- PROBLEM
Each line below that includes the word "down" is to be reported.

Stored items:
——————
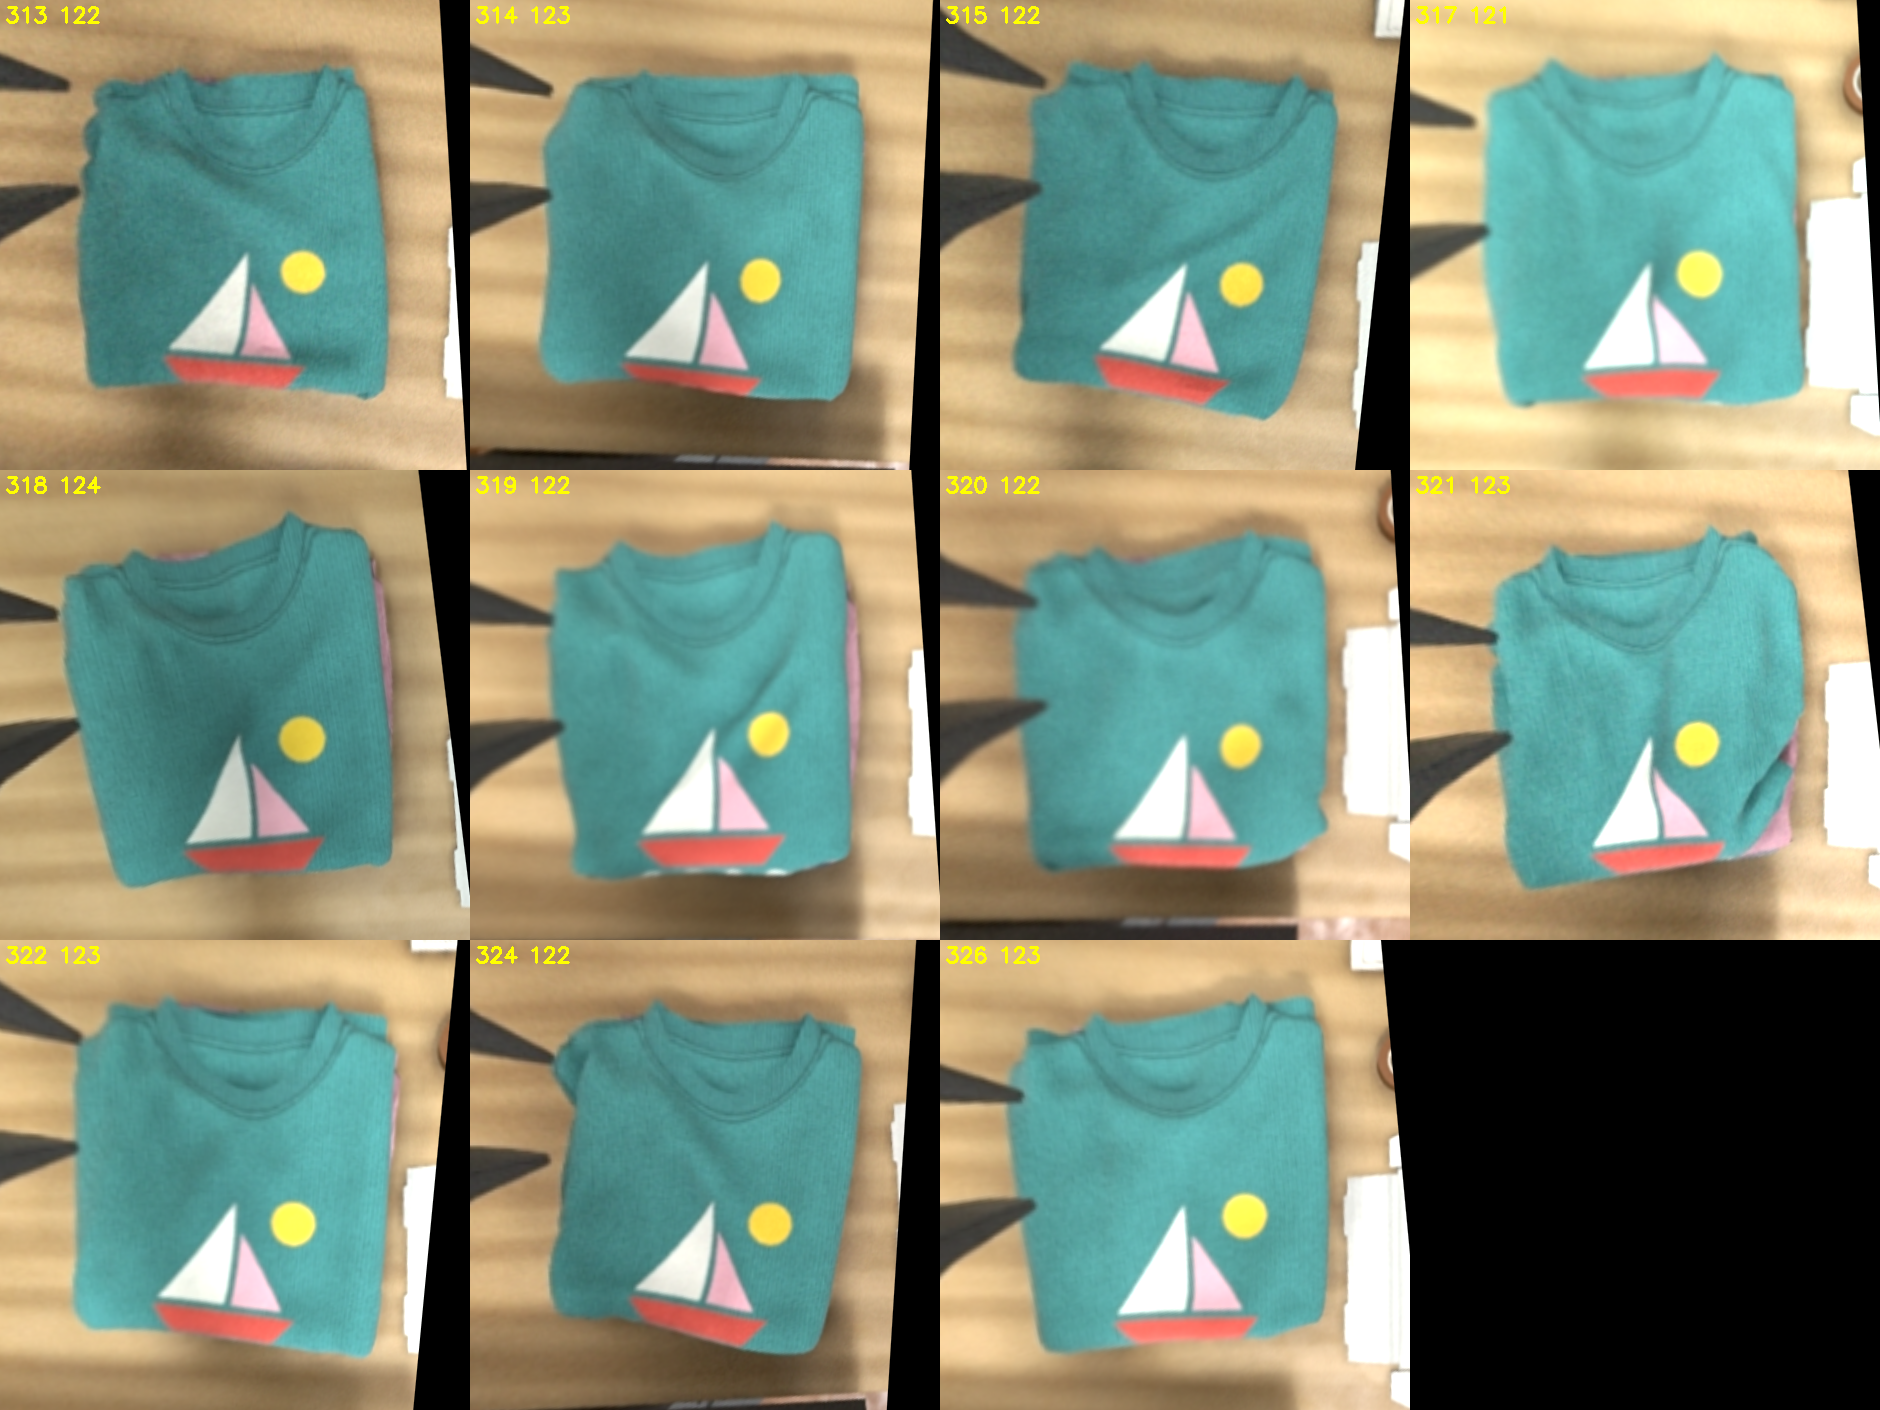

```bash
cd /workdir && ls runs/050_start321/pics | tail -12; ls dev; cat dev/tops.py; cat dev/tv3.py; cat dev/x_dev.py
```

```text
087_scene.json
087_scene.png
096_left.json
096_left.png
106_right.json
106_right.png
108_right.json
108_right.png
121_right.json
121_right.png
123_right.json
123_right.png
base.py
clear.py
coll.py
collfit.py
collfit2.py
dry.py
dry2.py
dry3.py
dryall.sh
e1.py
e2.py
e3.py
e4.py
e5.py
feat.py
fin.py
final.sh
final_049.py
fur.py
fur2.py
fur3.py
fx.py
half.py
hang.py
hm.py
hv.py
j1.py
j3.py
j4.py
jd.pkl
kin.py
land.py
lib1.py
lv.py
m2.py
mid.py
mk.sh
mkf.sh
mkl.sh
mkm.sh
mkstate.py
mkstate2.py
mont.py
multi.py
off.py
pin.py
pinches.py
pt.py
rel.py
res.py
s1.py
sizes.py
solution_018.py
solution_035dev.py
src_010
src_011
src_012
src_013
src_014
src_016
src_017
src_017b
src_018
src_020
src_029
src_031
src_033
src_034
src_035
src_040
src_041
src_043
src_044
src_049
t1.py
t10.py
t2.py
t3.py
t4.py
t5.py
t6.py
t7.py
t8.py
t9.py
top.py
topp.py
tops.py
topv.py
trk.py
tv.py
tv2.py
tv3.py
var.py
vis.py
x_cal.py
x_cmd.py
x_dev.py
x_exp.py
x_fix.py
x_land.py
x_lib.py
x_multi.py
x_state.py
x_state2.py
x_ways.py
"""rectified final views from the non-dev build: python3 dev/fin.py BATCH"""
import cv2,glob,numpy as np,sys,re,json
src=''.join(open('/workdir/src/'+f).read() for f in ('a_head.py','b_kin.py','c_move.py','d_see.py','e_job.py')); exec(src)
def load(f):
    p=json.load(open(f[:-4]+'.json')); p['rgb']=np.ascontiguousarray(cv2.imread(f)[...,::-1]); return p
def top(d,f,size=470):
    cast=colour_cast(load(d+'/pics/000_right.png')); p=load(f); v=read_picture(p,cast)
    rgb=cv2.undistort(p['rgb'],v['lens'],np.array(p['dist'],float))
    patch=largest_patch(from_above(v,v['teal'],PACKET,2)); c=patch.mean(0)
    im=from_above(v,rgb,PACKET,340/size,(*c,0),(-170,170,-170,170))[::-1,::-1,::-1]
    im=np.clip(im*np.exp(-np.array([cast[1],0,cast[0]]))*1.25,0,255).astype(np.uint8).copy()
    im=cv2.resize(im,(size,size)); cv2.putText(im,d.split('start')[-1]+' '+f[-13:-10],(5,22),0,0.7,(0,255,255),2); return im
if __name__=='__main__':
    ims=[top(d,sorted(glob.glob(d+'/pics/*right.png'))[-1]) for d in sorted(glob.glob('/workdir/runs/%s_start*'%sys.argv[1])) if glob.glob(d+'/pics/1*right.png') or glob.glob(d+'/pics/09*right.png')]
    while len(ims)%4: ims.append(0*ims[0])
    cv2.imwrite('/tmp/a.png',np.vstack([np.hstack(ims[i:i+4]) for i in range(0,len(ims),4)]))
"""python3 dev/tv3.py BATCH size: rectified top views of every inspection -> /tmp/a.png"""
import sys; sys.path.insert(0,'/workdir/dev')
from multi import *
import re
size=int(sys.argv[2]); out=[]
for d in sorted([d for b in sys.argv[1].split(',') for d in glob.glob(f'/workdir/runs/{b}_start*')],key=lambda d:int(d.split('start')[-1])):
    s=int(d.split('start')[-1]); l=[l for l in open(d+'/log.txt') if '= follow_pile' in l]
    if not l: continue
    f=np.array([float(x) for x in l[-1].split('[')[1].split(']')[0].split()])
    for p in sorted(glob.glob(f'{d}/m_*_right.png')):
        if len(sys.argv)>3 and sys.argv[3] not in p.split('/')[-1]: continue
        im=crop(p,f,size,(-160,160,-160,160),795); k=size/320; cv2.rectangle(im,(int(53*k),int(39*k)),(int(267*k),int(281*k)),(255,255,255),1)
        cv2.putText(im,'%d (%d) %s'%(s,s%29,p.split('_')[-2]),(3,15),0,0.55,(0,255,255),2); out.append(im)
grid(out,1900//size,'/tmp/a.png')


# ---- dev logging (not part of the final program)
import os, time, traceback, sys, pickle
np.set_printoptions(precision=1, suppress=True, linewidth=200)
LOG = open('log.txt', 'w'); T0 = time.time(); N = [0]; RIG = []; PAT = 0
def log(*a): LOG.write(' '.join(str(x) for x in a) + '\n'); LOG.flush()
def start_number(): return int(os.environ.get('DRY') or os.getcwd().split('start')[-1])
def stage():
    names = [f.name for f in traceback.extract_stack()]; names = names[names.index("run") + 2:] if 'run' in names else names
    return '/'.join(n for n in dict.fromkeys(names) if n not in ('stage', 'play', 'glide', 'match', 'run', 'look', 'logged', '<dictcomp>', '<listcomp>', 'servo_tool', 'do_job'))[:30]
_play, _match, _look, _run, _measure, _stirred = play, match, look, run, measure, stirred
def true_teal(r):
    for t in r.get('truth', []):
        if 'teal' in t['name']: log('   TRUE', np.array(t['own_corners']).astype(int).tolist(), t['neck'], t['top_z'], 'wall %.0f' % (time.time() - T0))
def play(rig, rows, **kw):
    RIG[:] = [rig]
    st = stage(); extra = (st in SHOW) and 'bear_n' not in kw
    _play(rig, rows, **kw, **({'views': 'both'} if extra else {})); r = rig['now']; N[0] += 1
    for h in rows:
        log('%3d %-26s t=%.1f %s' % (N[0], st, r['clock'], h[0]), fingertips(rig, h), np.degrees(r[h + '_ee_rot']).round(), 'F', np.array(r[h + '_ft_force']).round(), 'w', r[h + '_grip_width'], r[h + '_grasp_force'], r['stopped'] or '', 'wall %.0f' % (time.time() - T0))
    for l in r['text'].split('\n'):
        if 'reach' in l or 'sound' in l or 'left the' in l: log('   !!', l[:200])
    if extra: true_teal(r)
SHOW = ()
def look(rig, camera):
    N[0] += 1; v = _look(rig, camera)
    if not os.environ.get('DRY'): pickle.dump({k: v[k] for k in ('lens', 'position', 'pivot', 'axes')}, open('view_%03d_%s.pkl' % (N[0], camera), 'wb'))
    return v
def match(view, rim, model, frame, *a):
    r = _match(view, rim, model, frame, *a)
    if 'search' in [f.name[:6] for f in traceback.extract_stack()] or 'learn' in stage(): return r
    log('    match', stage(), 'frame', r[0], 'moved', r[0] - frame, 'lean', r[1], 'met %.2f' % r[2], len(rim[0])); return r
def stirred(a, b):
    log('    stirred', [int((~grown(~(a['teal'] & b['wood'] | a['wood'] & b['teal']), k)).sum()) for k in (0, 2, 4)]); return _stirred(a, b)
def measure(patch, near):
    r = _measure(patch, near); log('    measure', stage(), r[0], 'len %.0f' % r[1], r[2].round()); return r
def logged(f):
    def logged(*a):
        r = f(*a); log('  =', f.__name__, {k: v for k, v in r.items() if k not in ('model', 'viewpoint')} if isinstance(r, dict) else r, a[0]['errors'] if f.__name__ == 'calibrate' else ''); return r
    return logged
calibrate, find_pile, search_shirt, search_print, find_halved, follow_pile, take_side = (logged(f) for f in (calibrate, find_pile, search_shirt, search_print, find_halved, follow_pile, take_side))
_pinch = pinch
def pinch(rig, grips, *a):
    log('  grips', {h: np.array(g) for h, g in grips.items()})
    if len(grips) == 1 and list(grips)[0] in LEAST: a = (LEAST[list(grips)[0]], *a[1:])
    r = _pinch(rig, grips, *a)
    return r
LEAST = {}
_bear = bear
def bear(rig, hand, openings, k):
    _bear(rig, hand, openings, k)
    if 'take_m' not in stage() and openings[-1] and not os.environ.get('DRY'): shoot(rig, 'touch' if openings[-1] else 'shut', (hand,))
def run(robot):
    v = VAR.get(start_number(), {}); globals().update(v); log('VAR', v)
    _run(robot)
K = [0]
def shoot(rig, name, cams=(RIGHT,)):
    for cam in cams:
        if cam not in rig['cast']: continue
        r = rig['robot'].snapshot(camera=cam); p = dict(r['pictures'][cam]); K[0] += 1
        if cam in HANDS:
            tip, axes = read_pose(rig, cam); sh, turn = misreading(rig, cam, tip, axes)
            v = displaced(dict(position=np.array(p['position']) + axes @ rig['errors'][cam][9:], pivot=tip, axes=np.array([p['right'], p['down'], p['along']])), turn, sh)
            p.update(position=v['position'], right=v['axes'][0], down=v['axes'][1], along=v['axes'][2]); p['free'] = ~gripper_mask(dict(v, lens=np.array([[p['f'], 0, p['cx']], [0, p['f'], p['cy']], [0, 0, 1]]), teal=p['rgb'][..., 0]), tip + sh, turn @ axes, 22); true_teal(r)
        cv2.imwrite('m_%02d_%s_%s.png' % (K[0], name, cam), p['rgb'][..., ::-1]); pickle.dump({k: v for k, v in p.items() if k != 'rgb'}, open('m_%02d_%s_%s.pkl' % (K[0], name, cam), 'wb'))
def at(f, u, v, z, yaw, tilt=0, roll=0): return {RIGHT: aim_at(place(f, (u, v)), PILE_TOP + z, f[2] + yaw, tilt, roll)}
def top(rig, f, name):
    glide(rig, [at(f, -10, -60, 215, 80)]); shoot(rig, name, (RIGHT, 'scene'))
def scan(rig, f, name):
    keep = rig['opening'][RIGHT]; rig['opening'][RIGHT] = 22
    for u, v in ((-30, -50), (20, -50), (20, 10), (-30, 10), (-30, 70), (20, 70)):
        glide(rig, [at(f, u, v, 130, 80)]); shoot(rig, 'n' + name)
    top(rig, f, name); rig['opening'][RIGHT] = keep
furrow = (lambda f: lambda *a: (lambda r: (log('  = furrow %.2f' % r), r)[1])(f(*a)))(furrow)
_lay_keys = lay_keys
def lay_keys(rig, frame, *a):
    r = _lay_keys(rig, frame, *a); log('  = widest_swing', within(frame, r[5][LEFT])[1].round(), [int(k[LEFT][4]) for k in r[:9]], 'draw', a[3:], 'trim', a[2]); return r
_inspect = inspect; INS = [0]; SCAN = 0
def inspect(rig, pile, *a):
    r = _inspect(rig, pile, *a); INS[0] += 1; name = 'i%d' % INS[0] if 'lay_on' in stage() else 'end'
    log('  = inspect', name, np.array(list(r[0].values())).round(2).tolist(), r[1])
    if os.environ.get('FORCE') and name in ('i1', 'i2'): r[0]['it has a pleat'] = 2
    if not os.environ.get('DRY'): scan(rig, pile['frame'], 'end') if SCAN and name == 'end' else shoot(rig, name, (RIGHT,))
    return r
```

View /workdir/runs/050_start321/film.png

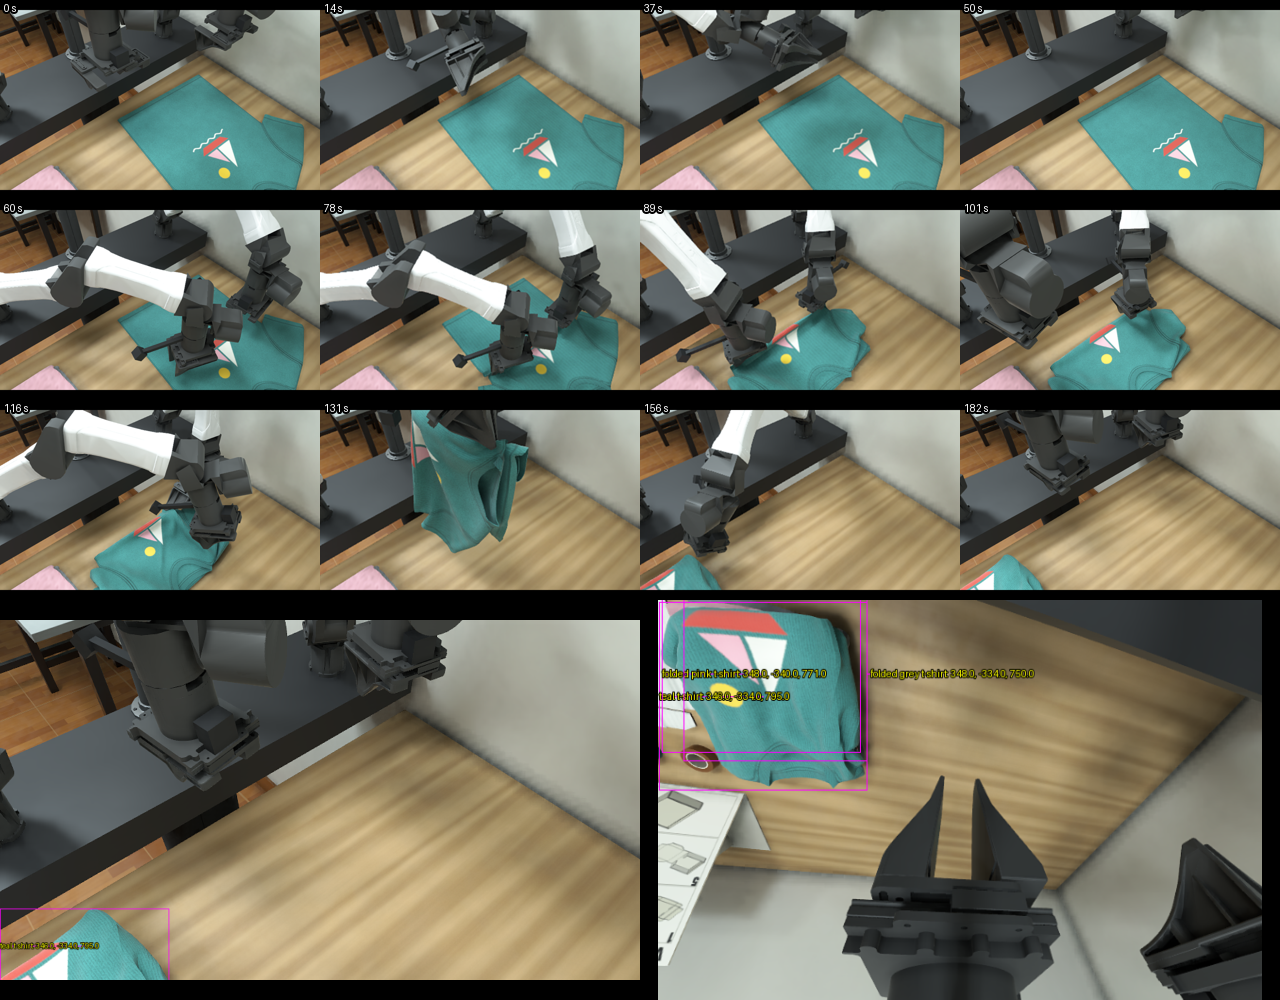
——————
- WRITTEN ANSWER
            v = displaced(dict(position=np.array(p['position']) + axes @ rig['errors'][cam][9:], pivot=tip, axes=np.array([p['right'], p['down'], p['along']])), turn, sh)
            p.update(position=v['position'], right=v['axes'][0], down=v['axes'][1], along=v['axes'][2]); p['free'] = ~gripper_mask(dict(v, lens=np.array([[p['f'], 0, p['cx']], [0, p['f'], p['cy']], [0, 0, 1]]), teal=p['rgb'][..., 0]), tip + sh, turn @ axes, 22); true_teal(r)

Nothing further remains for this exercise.